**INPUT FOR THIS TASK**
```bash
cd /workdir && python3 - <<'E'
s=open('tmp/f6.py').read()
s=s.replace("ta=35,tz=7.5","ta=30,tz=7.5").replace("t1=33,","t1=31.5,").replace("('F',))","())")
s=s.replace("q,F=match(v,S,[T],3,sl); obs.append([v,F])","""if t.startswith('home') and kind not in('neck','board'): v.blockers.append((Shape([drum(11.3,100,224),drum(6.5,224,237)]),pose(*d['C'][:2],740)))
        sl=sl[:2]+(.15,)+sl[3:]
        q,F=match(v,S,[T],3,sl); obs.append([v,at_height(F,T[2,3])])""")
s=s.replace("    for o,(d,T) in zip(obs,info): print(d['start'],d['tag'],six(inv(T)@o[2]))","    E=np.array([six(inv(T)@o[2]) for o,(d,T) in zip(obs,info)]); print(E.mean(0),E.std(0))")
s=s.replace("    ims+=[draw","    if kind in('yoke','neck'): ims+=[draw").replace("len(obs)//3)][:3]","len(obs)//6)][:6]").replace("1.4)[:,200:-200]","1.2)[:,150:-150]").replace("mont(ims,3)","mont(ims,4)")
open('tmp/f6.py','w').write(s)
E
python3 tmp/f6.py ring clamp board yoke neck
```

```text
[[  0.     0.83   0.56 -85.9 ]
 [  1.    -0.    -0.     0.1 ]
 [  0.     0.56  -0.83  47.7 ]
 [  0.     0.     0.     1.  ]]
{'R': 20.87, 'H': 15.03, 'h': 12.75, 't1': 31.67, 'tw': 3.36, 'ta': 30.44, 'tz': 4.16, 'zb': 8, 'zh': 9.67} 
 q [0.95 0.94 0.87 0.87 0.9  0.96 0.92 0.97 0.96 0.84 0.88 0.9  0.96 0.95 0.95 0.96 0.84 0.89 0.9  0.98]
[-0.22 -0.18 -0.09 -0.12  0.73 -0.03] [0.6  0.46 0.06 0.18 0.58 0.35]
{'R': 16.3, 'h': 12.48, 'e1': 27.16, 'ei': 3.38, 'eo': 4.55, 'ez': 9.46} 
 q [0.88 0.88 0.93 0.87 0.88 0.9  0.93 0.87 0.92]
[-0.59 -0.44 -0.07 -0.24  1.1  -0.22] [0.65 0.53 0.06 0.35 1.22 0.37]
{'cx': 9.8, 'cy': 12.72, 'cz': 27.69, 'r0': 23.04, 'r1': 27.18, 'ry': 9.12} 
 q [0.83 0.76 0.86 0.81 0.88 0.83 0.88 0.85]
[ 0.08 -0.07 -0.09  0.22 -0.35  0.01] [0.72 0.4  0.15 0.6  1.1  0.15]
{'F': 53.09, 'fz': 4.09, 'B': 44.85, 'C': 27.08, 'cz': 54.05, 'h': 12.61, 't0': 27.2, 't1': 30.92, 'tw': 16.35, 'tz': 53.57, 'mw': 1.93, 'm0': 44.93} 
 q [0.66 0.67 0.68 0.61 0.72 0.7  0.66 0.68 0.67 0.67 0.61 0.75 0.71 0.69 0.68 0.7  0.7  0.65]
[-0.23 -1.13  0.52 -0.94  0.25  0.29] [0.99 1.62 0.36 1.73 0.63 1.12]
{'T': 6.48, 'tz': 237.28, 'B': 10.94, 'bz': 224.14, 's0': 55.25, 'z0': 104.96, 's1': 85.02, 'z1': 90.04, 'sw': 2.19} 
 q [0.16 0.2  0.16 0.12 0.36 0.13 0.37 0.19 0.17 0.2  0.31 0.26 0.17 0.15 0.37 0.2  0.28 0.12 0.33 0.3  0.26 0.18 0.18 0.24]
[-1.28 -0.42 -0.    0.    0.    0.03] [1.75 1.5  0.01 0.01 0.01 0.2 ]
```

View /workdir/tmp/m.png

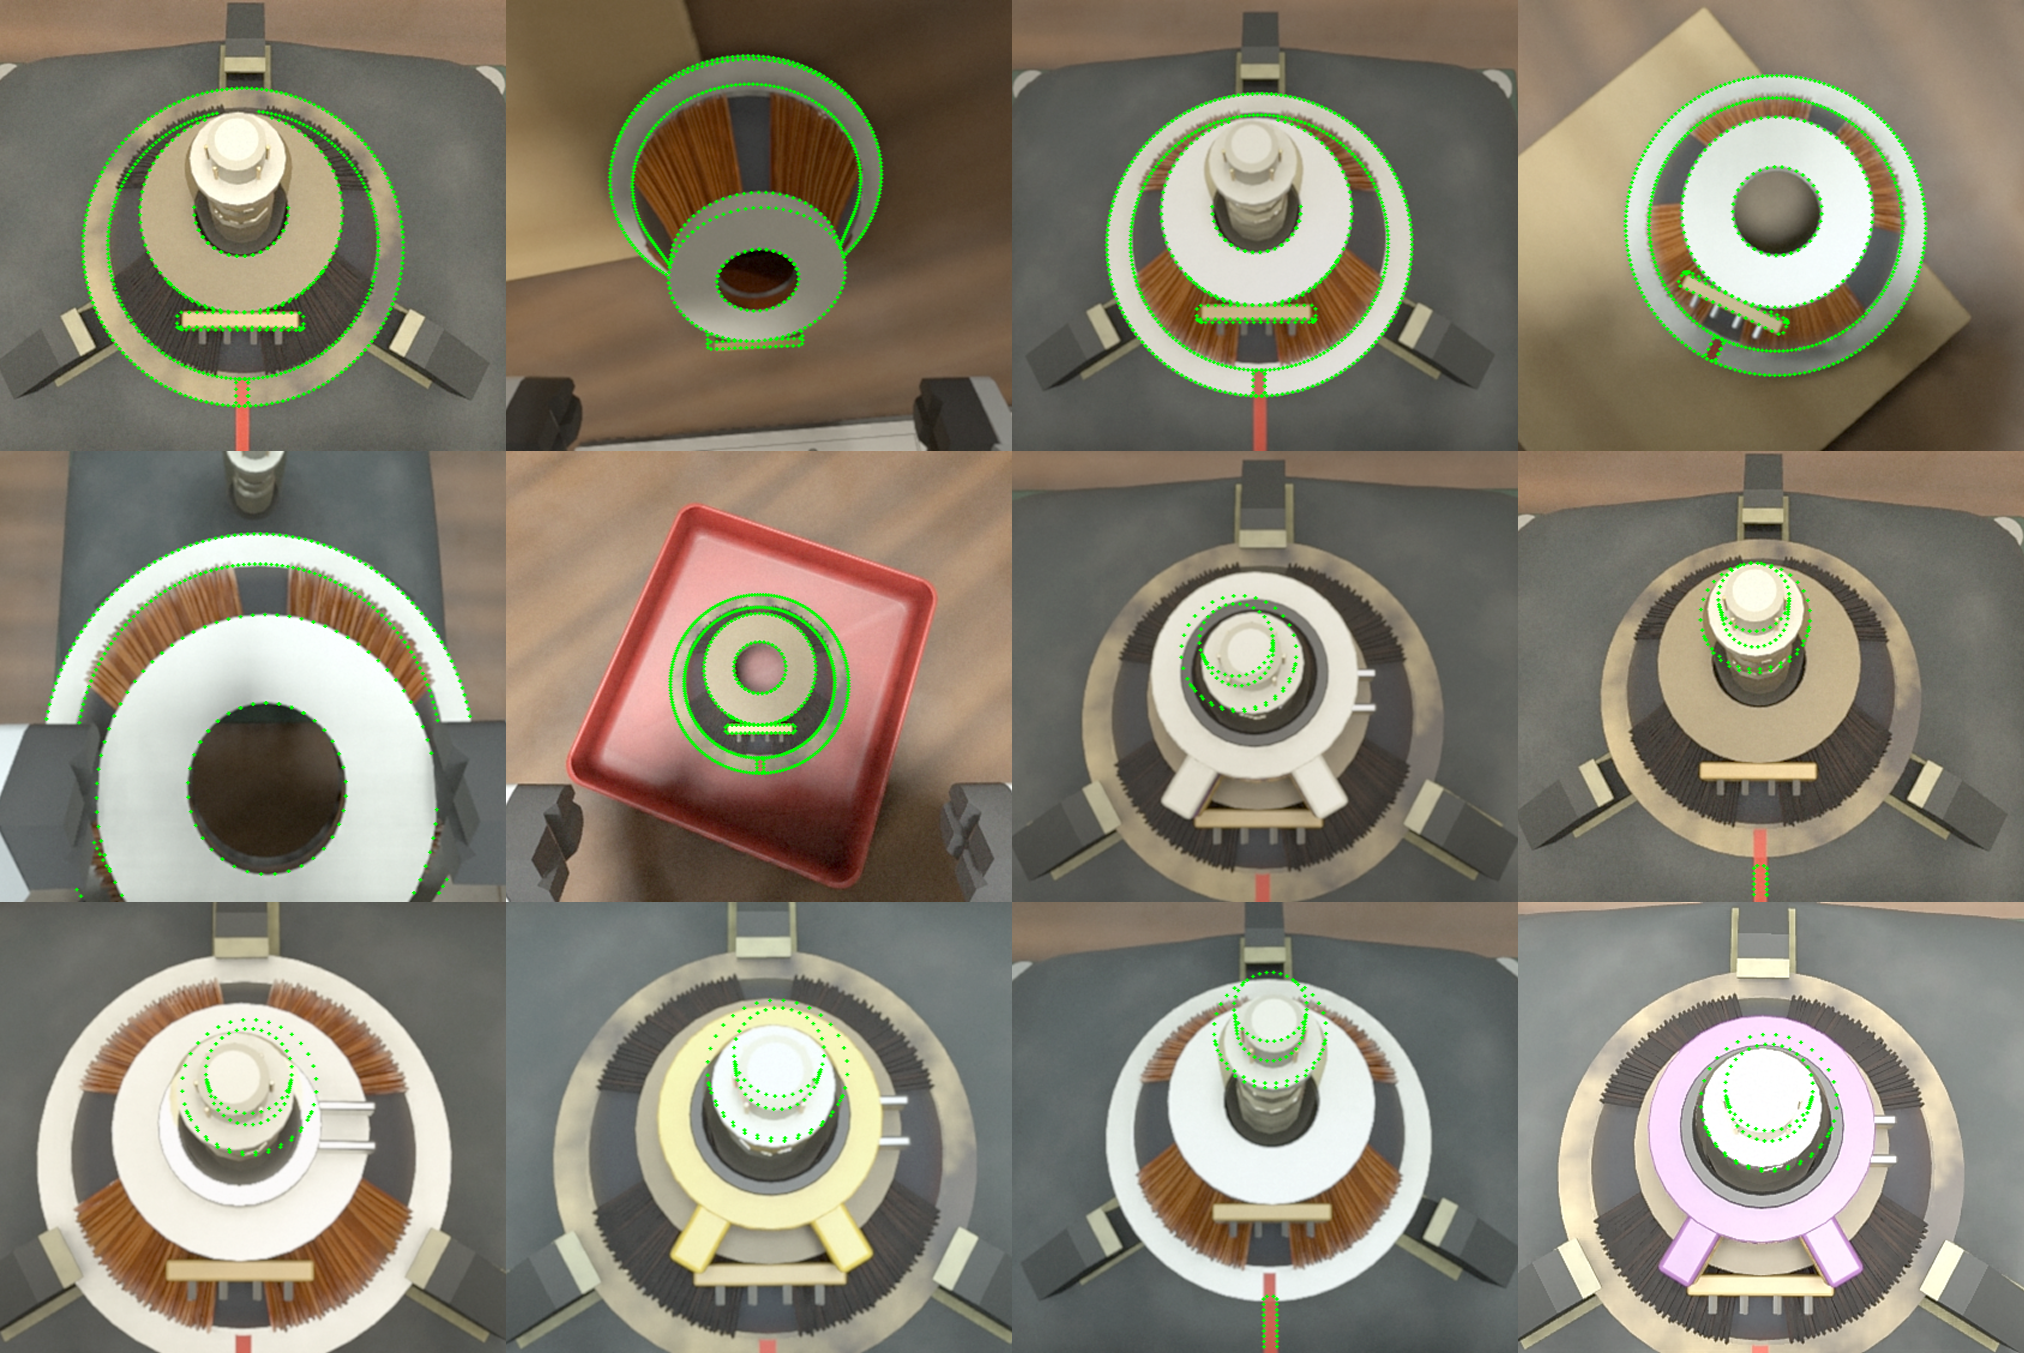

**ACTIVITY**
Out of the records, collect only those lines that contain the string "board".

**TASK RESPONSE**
s=s.replace("q,F=match(v,S,[T],3,sl); obs.append([v,F])","""if t.startswith('home') and kind not in('neck','board'): v.blockers.append((Shape([drum(11.3,100,224),drum(6.5,224,237)]),pose(*d['C'][:2],740)))
python3 tmp/f6.py ring clamp board yoke neck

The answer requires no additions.